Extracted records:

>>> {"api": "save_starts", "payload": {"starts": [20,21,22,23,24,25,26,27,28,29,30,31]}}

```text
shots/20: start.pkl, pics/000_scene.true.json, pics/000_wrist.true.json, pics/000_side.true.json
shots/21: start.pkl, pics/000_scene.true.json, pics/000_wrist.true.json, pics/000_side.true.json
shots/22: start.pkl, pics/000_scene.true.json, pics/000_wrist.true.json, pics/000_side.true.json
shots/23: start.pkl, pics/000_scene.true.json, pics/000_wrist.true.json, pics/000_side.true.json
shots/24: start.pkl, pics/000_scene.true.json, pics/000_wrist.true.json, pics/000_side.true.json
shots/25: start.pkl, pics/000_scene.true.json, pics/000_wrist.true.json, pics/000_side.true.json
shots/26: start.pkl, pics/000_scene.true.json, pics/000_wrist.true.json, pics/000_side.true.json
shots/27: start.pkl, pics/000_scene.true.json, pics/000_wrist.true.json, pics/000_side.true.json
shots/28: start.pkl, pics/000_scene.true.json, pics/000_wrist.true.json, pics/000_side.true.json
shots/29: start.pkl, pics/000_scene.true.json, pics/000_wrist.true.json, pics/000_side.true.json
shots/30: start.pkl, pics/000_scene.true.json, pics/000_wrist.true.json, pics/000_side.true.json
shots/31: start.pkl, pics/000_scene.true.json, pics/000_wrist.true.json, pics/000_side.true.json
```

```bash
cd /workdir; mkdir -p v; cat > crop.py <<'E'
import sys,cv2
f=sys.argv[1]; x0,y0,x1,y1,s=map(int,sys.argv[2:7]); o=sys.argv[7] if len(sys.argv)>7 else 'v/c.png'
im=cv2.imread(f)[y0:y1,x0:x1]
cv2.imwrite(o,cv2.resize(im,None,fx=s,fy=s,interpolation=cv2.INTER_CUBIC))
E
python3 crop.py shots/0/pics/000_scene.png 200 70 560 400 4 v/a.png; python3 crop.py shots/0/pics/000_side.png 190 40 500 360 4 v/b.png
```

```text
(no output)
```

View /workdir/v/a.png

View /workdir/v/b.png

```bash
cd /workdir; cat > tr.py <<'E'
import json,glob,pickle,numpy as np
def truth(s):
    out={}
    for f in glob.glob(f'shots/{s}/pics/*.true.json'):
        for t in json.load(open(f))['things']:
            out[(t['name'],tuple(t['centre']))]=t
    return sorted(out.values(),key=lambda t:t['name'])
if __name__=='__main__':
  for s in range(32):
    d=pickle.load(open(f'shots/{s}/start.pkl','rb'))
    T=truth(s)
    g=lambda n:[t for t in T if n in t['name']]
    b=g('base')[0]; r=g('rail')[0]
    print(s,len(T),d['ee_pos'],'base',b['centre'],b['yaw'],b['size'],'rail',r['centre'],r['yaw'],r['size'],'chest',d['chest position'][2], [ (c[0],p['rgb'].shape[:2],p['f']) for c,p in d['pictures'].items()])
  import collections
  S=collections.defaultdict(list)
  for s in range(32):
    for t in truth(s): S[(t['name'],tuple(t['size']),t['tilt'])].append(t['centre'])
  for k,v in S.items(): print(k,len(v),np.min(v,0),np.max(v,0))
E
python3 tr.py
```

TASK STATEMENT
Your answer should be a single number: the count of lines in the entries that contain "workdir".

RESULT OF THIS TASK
4